Thoughts from Barnes & Noble…
As I sit in Barnes & Noble my mind is kinda running a mini-marathon, the kind it runs every time I enter a crowded public place with lots of people to watch and not much to do. The full-length marathon comes when I am flying somewhere and find out that I have a 3 hour layover, I always think “let the mind marathon begin”.
My mind marathons consist of lots of people watching and wondering. It consists of spending all to much time trying to control my thoughts; my judgmental, wandering, explicit, indistinguishable thoughts about all thing random and fantastical.
There’s no method or structure to my mind marathon just random mental meanderings.
This time I am sitting here, I just finished reading a few pages (that took me way to long to read) from A.J. Jacobs “The Year of Living Biblically” and I am boarded so of course I revert to people watching and now writing about it. I have two friends in front of me, Rende and Karl, both doing their own thing and it raining cats and gofers outside.
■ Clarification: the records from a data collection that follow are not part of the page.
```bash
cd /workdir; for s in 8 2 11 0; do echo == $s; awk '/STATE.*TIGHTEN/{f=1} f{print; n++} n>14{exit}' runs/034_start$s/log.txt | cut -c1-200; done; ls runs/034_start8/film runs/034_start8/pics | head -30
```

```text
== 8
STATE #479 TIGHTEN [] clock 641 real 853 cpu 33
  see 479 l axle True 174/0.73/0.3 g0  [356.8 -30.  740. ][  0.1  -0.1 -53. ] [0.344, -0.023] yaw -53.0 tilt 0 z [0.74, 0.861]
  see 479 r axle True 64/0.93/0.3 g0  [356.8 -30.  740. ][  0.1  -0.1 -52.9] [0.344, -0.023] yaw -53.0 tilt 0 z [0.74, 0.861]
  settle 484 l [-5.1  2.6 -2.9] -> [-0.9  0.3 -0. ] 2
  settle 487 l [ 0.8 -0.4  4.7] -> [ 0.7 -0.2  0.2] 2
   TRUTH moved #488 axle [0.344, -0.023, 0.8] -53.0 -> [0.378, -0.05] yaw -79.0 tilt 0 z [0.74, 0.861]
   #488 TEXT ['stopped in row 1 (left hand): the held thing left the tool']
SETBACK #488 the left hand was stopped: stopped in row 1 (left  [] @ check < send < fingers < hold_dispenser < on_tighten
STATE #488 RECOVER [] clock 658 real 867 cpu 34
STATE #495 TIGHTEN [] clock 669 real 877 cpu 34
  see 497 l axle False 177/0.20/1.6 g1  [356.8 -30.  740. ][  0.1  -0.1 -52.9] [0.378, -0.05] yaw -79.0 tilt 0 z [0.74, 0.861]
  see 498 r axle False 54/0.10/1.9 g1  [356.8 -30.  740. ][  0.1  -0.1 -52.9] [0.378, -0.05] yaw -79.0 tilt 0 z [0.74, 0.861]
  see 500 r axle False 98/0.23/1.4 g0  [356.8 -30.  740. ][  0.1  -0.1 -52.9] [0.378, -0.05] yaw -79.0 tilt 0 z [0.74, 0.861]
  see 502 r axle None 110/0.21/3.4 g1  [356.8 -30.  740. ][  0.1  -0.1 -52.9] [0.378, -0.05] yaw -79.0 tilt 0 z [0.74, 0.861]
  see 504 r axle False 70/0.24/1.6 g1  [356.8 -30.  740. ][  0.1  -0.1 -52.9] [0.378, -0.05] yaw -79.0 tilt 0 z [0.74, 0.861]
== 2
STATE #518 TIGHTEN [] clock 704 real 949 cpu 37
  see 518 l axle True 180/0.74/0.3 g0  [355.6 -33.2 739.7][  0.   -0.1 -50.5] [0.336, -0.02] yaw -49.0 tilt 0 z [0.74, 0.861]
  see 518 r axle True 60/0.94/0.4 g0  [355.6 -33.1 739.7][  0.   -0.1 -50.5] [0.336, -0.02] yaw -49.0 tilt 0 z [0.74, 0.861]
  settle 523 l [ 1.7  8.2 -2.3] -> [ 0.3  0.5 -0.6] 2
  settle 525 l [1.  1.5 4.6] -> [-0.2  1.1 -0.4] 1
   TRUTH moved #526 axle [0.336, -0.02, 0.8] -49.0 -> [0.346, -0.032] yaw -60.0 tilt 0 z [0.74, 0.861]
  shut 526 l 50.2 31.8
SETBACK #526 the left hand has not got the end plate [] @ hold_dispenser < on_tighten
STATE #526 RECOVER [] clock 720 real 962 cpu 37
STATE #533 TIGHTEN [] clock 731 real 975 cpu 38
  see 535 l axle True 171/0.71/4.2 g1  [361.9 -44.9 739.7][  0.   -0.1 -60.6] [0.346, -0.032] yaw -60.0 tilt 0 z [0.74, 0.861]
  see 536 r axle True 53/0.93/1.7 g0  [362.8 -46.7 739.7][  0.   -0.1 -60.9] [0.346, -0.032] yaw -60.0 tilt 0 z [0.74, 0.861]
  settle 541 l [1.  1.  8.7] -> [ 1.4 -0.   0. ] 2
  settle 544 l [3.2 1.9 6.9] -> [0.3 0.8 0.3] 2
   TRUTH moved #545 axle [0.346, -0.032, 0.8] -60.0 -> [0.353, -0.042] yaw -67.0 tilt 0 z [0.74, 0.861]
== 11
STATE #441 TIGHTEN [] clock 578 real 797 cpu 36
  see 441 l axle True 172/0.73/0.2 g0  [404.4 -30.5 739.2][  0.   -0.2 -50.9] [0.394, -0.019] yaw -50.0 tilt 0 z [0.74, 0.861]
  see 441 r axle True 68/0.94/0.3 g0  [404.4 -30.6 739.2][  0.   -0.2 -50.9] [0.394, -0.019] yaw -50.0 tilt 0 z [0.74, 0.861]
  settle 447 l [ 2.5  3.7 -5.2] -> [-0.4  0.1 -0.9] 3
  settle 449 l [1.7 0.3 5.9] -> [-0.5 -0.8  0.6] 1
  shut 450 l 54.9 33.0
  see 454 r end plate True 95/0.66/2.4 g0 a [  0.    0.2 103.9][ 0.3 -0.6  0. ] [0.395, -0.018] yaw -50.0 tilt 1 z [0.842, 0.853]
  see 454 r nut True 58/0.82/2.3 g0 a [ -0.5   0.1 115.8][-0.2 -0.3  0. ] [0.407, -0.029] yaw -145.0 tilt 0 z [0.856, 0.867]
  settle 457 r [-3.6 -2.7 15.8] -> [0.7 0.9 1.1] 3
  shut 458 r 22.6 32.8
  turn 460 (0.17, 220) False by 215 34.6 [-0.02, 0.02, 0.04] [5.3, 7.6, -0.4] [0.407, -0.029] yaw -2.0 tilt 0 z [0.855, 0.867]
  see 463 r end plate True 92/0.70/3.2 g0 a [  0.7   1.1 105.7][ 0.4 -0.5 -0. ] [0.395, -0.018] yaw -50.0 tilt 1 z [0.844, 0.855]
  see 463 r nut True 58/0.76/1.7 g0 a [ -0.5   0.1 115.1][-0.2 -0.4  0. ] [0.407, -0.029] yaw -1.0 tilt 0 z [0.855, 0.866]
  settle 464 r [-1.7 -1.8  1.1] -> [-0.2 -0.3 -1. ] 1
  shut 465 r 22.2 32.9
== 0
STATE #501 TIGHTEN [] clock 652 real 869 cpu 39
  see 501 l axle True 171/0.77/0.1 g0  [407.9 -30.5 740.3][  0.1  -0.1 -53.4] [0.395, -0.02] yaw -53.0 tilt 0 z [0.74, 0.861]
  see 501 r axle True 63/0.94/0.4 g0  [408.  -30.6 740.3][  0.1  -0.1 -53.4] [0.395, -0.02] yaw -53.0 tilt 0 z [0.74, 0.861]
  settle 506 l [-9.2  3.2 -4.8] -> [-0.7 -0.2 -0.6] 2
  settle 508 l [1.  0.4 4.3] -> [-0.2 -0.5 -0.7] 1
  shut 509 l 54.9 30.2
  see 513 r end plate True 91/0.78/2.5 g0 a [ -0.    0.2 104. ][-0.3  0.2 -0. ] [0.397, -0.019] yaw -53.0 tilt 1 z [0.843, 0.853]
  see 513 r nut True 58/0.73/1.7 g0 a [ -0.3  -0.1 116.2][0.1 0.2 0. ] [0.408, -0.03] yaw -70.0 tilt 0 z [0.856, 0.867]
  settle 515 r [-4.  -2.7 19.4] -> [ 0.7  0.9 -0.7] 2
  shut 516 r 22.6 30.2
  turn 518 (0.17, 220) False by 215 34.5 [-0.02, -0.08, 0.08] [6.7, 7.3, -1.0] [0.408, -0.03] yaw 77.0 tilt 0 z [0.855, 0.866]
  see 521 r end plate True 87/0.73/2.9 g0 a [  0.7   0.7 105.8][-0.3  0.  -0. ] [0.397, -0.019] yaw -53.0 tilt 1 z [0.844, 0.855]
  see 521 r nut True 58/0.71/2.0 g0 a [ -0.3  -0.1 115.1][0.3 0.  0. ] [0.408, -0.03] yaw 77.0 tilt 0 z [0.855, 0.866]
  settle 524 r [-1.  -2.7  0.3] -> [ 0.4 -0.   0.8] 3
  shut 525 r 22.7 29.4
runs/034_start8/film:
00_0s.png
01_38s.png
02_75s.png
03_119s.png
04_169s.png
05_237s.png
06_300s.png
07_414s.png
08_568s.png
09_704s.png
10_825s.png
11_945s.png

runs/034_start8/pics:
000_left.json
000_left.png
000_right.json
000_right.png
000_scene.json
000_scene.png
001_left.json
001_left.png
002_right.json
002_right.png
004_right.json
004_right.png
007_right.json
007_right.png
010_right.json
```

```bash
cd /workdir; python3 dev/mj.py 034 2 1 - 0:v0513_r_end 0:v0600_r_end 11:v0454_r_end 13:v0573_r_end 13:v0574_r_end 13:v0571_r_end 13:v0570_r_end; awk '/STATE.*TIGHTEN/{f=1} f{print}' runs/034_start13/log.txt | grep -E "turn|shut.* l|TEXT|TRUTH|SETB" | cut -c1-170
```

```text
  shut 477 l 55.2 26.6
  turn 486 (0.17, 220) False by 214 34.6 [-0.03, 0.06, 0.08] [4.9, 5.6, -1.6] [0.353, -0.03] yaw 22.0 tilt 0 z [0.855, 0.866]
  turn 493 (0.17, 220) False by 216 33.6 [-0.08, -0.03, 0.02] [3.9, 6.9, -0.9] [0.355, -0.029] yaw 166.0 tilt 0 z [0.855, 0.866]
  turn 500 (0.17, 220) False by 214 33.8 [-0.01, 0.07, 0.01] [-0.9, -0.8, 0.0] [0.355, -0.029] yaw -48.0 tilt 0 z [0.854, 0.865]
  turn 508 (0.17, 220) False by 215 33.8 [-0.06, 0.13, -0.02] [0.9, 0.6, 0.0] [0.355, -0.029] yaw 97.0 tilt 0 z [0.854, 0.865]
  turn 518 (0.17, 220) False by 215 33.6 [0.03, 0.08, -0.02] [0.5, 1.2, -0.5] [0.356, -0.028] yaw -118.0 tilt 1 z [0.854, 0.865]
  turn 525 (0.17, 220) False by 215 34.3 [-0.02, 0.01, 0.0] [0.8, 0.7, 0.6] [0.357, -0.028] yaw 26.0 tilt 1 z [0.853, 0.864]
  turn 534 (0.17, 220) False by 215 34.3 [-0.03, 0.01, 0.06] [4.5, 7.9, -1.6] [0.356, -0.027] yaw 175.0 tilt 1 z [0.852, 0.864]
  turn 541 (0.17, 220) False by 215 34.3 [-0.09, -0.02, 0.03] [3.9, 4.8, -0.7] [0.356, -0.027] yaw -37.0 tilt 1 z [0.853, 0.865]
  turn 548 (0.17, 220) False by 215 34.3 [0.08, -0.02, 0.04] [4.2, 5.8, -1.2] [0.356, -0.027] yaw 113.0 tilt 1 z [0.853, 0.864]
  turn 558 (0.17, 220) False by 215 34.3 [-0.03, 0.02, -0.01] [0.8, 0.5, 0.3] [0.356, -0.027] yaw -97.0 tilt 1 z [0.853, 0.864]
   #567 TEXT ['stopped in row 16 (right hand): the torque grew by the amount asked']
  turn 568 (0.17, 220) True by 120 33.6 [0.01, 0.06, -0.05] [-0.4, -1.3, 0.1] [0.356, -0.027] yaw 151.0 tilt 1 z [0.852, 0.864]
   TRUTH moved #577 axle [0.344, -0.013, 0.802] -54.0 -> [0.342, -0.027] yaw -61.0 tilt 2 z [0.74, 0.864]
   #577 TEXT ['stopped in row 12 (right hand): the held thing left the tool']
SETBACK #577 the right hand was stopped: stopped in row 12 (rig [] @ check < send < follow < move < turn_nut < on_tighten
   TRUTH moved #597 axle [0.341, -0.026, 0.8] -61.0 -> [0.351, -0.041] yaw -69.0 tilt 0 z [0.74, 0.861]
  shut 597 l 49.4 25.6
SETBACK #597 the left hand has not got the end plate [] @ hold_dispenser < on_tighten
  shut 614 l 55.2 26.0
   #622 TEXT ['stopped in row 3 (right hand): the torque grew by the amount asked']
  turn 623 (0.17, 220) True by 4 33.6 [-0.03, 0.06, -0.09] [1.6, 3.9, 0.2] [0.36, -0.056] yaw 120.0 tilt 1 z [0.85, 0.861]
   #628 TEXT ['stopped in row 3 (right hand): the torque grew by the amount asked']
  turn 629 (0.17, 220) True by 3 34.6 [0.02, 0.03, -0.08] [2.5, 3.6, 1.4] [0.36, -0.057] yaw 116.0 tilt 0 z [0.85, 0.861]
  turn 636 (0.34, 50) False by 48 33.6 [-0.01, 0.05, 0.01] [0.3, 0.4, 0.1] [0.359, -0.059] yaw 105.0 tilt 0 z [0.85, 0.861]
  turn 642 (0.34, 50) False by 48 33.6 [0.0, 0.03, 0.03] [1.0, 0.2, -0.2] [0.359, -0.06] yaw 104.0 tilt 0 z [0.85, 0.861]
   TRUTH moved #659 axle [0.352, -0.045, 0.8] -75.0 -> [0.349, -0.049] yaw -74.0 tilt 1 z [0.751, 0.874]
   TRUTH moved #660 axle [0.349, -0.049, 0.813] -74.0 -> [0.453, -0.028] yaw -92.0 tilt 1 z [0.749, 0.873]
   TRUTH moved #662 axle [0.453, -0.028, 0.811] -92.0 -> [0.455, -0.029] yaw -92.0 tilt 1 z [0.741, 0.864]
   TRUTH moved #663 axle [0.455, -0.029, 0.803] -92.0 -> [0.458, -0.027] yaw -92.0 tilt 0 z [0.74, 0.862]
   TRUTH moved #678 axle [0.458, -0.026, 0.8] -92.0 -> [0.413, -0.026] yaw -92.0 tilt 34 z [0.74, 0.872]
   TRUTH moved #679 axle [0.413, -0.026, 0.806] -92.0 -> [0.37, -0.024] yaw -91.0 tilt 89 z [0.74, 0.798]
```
My primay stain of thought is about how I want to be a better preacher & writer. In the book I’m reading (which is inspiring me to write) Jacobs has just finished talking about the prophets and their amazing preaching / performance art. The power they had was amazing. Obviously their means were great -- they were enable by God and give pretty specific directions from God on what to say. But also their method was pretty powerful. They would act out their message out in very potent and creative ways. I want to be a better preacher. I want to be more connected with the source and more creative in my method.
I am thinking a slew of other random thoughts as well but I’ll spare you the pain for now.